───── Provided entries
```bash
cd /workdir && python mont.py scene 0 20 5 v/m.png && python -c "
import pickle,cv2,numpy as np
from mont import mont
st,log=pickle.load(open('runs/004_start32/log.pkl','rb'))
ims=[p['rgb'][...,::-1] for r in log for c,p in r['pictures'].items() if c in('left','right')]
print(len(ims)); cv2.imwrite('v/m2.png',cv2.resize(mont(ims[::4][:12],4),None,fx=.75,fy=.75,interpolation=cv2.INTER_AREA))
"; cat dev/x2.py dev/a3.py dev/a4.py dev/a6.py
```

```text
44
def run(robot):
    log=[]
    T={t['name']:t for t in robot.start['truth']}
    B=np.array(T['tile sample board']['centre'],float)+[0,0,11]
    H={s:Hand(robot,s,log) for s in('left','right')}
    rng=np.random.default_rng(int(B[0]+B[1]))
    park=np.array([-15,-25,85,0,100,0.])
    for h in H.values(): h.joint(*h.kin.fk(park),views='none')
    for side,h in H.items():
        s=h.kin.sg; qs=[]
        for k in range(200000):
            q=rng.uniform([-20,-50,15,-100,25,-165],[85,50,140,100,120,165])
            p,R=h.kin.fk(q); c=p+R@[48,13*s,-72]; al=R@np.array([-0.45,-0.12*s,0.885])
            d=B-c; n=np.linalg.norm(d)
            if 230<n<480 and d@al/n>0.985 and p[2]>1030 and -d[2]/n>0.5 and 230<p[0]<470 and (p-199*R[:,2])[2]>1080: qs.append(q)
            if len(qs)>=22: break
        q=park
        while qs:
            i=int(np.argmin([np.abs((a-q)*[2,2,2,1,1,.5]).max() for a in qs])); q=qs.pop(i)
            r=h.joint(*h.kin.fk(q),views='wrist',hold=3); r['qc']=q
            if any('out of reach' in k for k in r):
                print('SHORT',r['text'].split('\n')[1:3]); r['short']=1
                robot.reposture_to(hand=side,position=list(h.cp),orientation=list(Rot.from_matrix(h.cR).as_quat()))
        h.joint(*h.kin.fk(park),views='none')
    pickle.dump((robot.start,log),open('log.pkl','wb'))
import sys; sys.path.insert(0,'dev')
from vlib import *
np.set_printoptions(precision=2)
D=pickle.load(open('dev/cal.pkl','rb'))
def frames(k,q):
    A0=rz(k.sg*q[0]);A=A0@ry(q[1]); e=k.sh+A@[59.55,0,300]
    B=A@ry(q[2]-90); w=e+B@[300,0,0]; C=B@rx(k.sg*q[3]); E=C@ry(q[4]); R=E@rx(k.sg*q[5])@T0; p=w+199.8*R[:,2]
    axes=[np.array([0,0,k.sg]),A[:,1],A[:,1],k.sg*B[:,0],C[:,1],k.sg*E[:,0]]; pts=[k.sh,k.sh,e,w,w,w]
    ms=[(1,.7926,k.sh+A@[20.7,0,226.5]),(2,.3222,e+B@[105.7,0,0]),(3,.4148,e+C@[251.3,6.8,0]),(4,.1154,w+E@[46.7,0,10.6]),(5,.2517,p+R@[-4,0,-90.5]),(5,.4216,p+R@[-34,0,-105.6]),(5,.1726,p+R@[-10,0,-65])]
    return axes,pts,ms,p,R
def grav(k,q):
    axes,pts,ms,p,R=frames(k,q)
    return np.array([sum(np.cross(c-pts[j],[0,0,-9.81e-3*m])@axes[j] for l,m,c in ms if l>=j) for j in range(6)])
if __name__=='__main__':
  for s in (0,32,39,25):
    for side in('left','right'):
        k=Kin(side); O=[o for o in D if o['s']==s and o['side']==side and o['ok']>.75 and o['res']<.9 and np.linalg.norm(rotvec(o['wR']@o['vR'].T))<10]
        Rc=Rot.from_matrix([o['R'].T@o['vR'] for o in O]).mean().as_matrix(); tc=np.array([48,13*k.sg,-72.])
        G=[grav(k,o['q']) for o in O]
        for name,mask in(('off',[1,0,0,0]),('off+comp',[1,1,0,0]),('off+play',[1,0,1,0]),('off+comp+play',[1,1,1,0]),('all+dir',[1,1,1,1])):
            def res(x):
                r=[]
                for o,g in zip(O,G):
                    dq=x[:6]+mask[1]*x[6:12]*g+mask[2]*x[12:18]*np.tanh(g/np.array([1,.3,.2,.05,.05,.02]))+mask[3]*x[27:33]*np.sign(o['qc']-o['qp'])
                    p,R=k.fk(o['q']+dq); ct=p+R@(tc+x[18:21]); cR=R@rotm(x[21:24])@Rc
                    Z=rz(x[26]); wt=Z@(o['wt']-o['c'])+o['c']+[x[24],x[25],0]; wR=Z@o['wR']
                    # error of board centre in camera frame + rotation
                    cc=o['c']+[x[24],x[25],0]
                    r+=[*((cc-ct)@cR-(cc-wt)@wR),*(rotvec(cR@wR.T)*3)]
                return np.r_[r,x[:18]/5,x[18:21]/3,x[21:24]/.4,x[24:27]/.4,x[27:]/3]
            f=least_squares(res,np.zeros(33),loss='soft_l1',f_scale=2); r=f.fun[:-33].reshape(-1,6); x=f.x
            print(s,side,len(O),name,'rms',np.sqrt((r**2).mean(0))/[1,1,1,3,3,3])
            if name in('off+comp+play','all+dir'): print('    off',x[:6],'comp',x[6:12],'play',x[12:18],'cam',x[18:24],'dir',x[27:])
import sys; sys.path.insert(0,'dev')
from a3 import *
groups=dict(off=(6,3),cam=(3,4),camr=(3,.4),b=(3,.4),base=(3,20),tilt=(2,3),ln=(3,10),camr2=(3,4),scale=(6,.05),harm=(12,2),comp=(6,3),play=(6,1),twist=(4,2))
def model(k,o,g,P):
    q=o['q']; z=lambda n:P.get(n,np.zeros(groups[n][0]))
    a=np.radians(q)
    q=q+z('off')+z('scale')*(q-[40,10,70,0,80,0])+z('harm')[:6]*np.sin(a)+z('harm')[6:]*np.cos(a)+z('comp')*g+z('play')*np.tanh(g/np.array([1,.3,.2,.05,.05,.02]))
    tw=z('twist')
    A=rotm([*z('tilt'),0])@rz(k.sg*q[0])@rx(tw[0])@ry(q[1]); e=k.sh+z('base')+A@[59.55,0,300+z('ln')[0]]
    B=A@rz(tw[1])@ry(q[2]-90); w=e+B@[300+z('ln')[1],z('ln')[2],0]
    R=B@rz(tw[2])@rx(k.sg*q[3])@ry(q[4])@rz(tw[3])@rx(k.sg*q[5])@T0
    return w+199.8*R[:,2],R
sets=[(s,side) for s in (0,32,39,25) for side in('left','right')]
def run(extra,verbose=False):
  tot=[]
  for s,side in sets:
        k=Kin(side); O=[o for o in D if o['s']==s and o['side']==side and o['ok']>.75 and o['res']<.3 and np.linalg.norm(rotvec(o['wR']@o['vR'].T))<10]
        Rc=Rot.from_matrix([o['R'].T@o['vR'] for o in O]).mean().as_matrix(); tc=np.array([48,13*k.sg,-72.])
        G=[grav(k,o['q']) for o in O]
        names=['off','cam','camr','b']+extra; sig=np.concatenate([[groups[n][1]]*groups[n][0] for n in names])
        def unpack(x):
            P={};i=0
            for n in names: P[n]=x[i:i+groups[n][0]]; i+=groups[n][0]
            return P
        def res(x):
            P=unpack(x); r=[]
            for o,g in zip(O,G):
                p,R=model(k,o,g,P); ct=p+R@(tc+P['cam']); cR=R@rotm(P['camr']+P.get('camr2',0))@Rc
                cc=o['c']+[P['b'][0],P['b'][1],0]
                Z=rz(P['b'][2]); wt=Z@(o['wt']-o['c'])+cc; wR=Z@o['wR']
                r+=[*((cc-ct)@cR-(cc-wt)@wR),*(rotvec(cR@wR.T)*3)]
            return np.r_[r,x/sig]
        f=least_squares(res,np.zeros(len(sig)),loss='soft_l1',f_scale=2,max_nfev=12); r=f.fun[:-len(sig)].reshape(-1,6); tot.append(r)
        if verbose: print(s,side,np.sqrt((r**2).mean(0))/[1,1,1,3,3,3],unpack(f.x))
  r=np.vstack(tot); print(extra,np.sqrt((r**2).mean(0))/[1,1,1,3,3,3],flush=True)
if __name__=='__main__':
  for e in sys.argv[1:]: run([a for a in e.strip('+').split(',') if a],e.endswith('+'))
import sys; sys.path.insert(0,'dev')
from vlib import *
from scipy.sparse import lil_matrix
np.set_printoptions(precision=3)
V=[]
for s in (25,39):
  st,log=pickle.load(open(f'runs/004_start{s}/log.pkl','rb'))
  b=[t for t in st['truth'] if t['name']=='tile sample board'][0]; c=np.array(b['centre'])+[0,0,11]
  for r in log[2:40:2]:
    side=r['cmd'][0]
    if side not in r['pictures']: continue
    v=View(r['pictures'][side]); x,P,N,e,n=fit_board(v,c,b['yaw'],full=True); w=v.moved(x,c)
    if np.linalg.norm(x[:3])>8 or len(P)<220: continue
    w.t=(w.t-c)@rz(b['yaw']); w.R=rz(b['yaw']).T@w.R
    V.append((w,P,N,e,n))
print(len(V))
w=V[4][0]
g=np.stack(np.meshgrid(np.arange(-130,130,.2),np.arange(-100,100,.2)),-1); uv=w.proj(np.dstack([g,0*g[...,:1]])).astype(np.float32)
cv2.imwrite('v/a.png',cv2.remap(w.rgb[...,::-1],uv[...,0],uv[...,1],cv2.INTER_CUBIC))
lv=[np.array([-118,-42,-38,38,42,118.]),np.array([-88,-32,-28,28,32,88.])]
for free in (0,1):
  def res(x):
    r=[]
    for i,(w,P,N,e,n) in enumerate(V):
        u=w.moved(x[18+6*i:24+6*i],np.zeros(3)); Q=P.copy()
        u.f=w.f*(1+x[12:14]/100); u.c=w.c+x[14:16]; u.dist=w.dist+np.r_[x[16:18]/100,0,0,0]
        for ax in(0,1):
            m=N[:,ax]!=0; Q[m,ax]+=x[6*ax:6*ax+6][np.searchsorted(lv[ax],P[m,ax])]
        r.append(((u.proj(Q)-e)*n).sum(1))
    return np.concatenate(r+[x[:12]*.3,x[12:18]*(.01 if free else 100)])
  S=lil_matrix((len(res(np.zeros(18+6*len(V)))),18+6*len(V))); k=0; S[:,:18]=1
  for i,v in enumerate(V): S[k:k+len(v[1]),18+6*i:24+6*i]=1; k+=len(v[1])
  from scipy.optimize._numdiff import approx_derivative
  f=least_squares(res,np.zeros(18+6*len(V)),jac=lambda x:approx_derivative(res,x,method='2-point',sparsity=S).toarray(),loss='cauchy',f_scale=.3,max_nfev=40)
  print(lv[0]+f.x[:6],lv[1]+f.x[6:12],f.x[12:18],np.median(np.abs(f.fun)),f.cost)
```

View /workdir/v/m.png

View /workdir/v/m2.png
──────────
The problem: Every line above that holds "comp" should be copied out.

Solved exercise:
        for name,mask in(('off',[1,0,0,0]),('off+comp',[1,1,0,0]),('off+play',[1,0,1,0]),('off+comp+play',[1,1,1,0]),('all+dir',[1,1,1,1])):
            if name in('off+comp+play','all+dir'): print('    off',x[:6],'comp',x[6:12],'play',x[12:18],'cam',x[18:24],'dir',x[27:])
groups=dict(off=(6,3),cam=(3,4),camr=(3,.4),b=(3,.4),base=(3,20),tilt=(2,3),ln=(3,10),camr2=(3,4),scale=(6,.05),harm=(12,2),comp=(6,3),play=(6,1),twist=(4,2))
    q=q+z('off')+z('scale')*(q-[40,10,70,0,80,0])+z('harm')[:6]*np.sin(a)+z('harm')[6:]*np.cos(a)+z('comp')*g+z('play')*np.tanh(g/np.array([1,.3,.2,.05,.05,.02]))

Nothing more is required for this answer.